By placing the sample very close to the emitter, the researchers captured the terahertz light before it spread out. This effectively compressed the light into an area much smaller than its wavelength, allowing it to bypass the diffraction limit and reveal finer details.
Imaging quantum motion in superconductors
The research team built a microscope by combining spintronic emitters and Bragg mirrors. A Bragg mirror is a layered structure that filters out unwanted wavelengths while protecting the sample from the laser used to generate terahertz light.
They tested their system on ultrathin samples of BSCCO, which were cooled to near absolute zero to become superconducting. By scanning a laser across the sample, they delivered terahertz pulses to the sample and measured how the signal changed.

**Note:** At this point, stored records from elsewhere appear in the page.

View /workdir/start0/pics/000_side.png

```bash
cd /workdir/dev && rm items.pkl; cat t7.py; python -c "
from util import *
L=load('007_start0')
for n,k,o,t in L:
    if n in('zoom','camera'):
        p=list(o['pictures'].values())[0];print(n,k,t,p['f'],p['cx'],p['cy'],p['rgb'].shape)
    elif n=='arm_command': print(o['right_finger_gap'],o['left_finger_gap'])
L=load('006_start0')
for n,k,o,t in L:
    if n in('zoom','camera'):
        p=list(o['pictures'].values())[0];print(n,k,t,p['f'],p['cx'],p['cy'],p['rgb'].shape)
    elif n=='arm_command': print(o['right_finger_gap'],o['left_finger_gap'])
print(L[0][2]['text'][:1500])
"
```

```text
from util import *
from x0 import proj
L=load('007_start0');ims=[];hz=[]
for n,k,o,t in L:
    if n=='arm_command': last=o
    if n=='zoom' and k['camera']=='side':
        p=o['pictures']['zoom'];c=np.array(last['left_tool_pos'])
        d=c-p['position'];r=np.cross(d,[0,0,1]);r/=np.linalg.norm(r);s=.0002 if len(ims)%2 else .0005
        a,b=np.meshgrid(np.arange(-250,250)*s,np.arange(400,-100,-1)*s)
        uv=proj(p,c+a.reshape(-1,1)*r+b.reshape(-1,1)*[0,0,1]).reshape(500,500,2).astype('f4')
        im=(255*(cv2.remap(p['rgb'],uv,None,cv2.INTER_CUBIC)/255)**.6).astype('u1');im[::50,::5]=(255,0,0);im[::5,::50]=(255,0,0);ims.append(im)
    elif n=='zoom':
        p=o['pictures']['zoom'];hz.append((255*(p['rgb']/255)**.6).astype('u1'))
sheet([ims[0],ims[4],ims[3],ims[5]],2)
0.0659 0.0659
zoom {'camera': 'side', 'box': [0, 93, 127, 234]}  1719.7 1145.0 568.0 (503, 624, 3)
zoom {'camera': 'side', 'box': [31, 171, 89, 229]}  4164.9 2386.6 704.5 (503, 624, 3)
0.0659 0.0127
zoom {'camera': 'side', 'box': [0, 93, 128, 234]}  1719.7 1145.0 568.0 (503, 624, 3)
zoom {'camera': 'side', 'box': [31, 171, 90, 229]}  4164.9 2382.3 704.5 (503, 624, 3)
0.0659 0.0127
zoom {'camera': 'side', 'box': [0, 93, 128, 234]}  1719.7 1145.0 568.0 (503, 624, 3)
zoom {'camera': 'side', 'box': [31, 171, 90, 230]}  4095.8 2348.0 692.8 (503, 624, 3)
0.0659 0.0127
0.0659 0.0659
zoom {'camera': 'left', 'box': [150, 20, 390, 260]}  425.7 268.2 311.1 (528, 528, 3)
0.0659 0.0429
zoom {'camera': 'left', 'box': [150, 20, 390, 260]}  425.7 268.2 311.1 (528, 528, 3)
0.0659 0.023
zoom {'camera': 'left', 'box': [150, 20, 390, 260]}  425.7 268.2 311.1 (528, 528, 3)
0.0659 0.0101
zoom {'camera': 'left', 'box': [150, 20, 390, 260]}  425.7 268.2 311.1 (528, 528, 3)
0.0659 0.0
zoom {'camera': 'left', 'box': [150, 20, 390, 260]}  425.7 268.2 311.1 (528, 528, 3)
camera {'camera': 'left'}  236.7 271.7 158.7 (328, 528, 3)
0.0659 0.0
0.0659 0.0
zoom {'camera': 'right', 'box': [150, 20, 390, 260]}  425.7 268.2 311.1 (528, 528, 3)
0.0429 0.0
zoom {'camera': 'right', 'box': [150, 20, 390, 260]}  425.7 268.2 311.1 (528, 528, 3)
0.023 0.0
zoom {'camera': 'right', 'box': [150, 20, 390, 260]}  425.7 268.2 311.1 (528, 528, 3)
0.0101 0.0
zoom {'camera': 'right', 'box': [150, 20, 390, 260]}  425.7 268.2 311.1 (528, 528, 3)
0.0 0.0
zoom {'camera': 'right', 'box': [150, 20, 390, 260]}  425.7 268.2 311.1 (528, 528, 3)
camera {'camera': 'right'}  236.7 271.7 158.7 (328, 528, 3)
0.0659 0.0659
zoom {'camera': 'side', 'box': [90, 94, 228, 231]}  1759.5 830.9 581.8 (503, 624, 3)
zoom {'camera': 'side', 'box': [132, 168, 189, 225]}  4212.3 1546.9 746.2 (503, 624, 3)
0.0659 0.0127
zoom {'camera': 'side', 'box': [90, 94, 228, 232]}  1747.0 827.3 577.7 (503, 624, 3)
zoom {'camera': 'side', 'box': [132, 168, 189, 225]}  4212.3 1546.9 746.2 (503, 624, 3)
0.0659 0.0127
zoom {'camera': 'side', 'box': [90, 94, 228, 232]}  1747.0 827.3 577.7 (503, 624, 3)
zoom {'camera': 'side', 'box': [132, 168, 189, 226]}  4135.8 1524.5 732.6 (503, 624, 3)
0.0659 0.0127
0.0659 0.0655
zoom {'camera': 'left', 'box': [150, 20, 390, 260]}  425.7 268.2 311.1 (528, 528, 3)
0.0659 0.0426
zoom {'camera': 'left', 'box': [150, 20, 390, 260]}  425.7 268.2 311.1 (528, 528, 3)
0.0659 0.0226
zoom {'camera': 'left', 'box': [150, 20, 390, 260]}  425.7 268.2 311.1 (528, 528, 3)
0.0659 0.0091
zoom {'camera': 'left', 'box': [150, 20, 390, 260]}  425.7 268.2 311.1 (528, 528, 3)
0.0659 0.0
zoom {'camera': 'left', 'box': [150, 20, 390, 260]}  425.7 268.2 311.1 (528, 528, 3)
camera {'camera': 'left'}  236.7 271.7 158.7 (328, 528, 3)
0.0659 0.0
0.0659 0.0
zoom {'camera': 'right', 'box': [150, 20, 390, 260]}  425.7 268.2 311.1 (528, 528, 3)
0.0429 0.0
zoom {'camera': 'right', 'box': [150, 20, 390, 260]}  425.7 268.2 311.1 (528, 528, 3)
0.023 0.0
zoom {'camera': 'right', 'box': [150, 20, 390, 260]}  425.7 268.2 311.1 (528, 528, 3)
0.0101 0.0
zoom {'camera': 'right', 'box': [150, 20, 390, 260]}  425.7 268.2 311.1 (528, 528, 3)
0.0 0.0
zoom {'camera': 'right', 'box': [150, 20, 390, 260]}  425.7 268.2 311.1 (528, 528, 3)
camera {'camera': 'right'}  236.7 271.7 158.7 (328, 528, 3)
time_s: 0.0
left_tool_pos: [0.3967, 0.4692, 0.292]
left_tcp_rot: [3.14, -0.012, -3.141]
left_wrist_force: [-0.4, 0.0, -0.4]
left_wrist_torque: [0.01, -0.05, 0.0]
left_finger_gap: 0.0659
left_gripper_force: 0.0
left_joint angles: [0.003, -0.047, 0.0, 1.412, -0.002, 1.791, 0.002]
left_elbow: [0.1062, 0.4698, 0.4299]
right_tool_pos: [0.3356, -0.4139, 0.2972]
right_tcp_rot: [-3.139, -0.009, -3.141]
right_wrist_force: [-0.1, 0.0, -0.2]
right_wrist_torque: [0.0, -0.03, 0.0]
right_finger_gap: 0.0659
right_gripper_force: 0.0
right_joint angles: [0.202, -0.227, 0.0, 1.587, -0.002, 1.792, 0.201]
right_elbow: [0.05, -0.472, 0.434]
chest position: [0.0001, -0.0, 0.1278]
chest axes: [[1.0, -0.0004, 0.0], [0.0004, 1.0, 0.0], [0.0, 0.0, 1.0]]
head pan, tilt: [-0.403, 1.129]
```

“You can see that after the main pulse there are small oscillations that dramatically distort the terahertz field,” von Hoogen says. “This indicates that something in the sample is emitting terahertz light after being stimulated by the first terahertz pulse.”
Further analysis revealed that these signals come from natural collective oscillations of superconducting electrons.
“What we see shaking is this superconducting gel,” von Hoogen says.
A new window into quantum phenomena
Scientists had predicted this type of movement, but it had never been directly observed before. The researchers are already applying the microscope to other two-dimensional materials to investigate further terahertz-scale effects.
“There are a lot of fundamental excitations, like lattice vibrations and magnetic processes, and there are all these collective modes that occur at terahertz frequencies,” von Hoogen says. “With terahertz microscopy, we can now zoom in on these interesting physics resonantly.”
This research was supported in part by the U.S. Department of Energy and the Gordon and Betty Moore Foundation.